Routine maintenance can improve fuel efficiency by 3% to 10%, depending on how well your vehicle has been maintained. Some neglected cars see even larger improvements once they receive proper care.
What Maintenance Tasks Improve Fuel Economy
Three maintenance items deliver the biggest fuel efficiency gains:
| Maintenance Task | Fuel Efficiency Impact | Cost | Frequency |
|---|---|---|---|
| Oil changes | 1% to 2% improvement | $30-$75 | Every 5,000-7,500 miles |
| Tire pressure and alignment | 3% to 5% improvement | $15-$100 | Monthly checks, alignment yearly |
| Air filter replacement | 2% to 3% improvement | $20-$50 | Every 12,000-15,000 miles |
Oil changes matter most. Fresh oil reduces engine friction and lets your engine run more efficiently. Dirty oil forces your engine to work harder, burning more fuel.

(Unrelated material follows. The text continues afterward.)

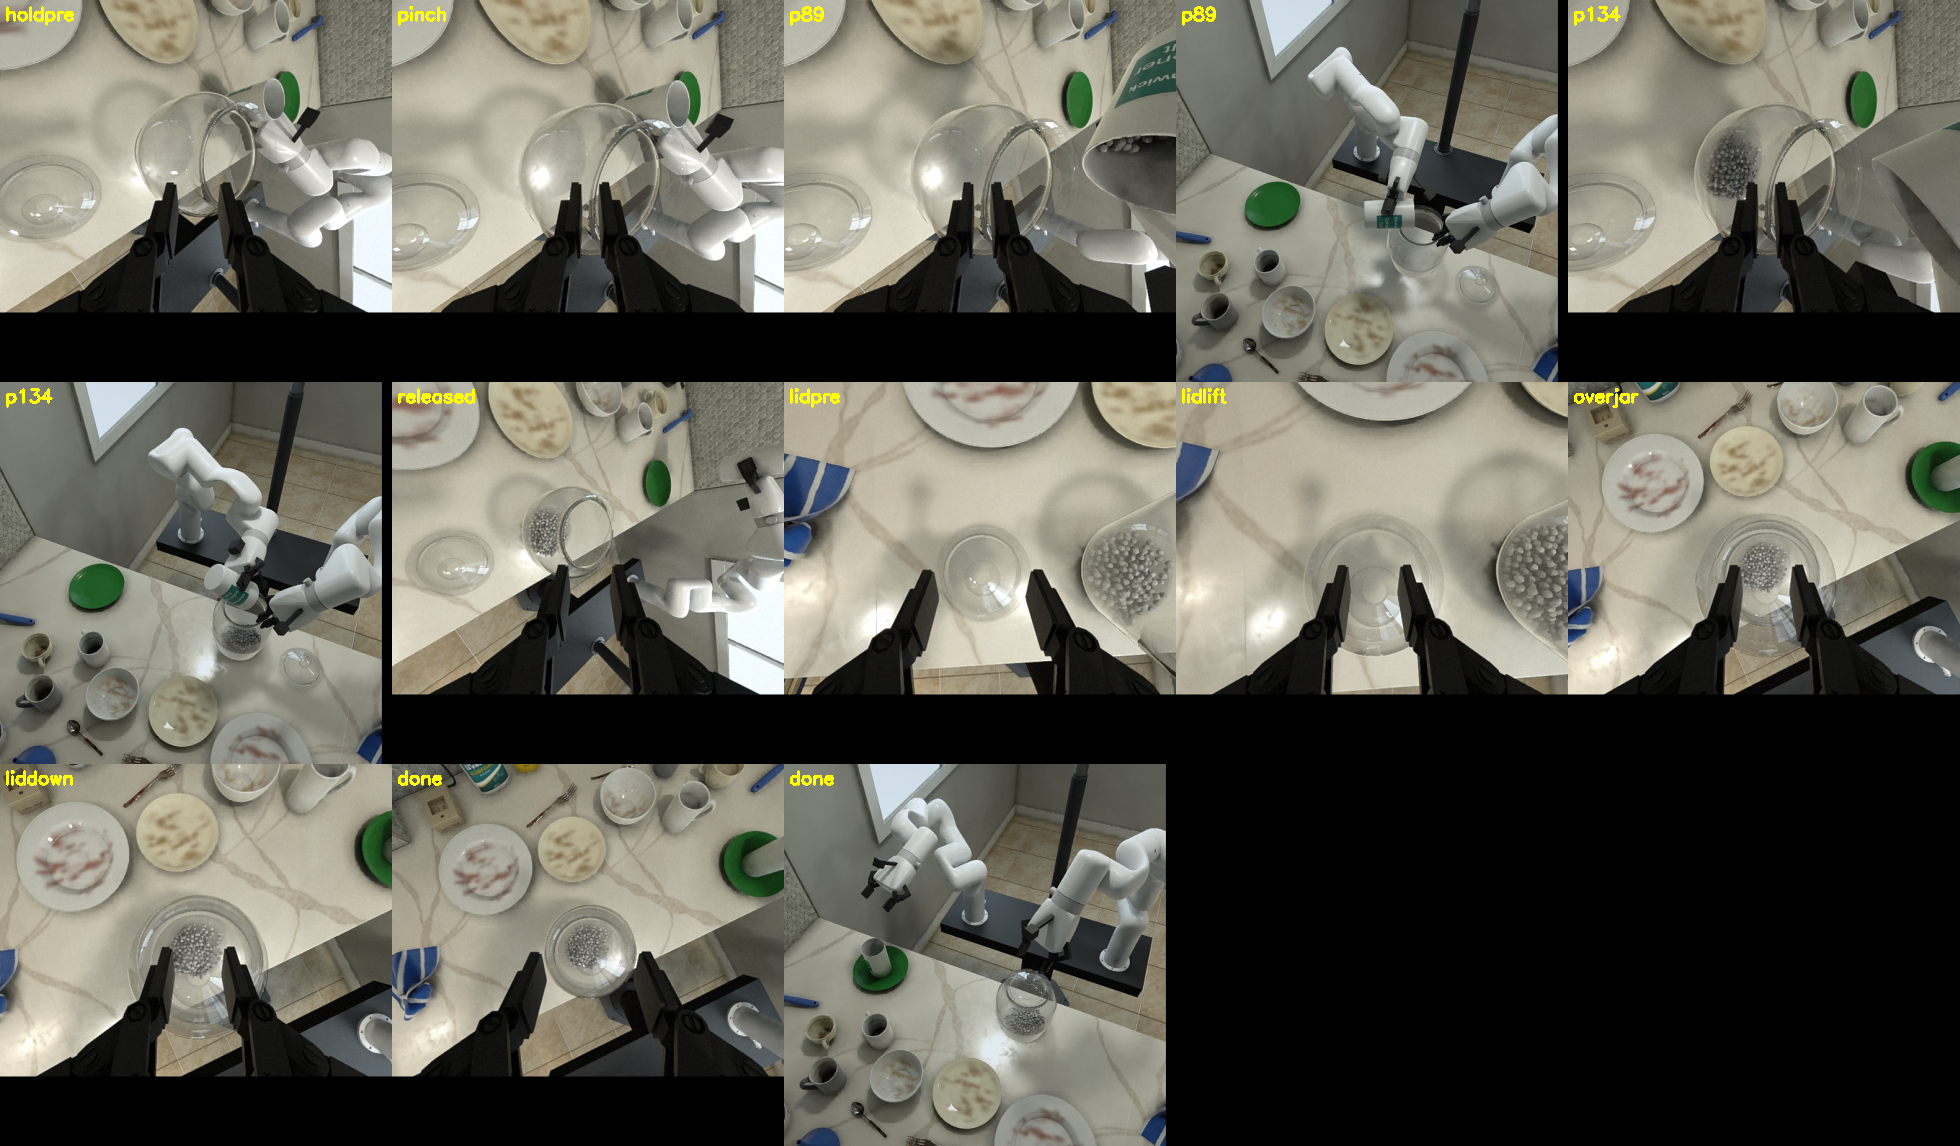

Tire pressure impacts fuel use significantly. Underinflated tires increase rolling resistance. A tire just 5 PSI below the recommended pressure can reduce fuel economy by 3%. Check your tire pressure monthly and keep tires aligned properly.
Air filter replacements prevent fuel waste. A clogged air filter restricts airflow to your engine. Your engine compensates by using more fuel to maintain power.
Other Maintenance Tasks That Help
Keep your spark plugs fresh and your fuel injectors clean. Worn spark plugs cause incomplete combustion, wasting fuel. Dirty fuel injectors spray fuel unevenly into cylinders. Replace spark plugs according to your vehicle's maintenance schedule, typically every 30,000 to 100,000 miles depending on the type.
A properly functioning oxygen sensor also affects fuel efficiency. This sensor tells your engine how much fuel to use based on air intake. When it fails, your engine burns excess fuel.
Do the Math
If you drive 12,000 miles per year and your vehicle gets 25 miles per gallon, you use 480 gallons annually. At $3.50 per gallon, you spend $1,680 on fuel. A 5% efficiency improvement saves 24 gallons per year, roughly $84. Over five years, that's $420 in savings from basic maintenance.
Cars running on stale oil, underinflated tires, or clogged filters can improve by 10% or more. That translates to $168 per year in fuel savings for the same vehicle.
Start Your Maintenance Plan
Follow your vehicle's manufacturer maintenance schedule. Check your owner's manual for recommended intervals. Sidekick tracks your maintenance history and reminds you when services are due, helping you stay on schedule and protect your fuel economy.
Regular maintenance also prevents bigger problems that tank fuel efficiency. An engine running rough or a transmission slipping both burn significantly more fuel.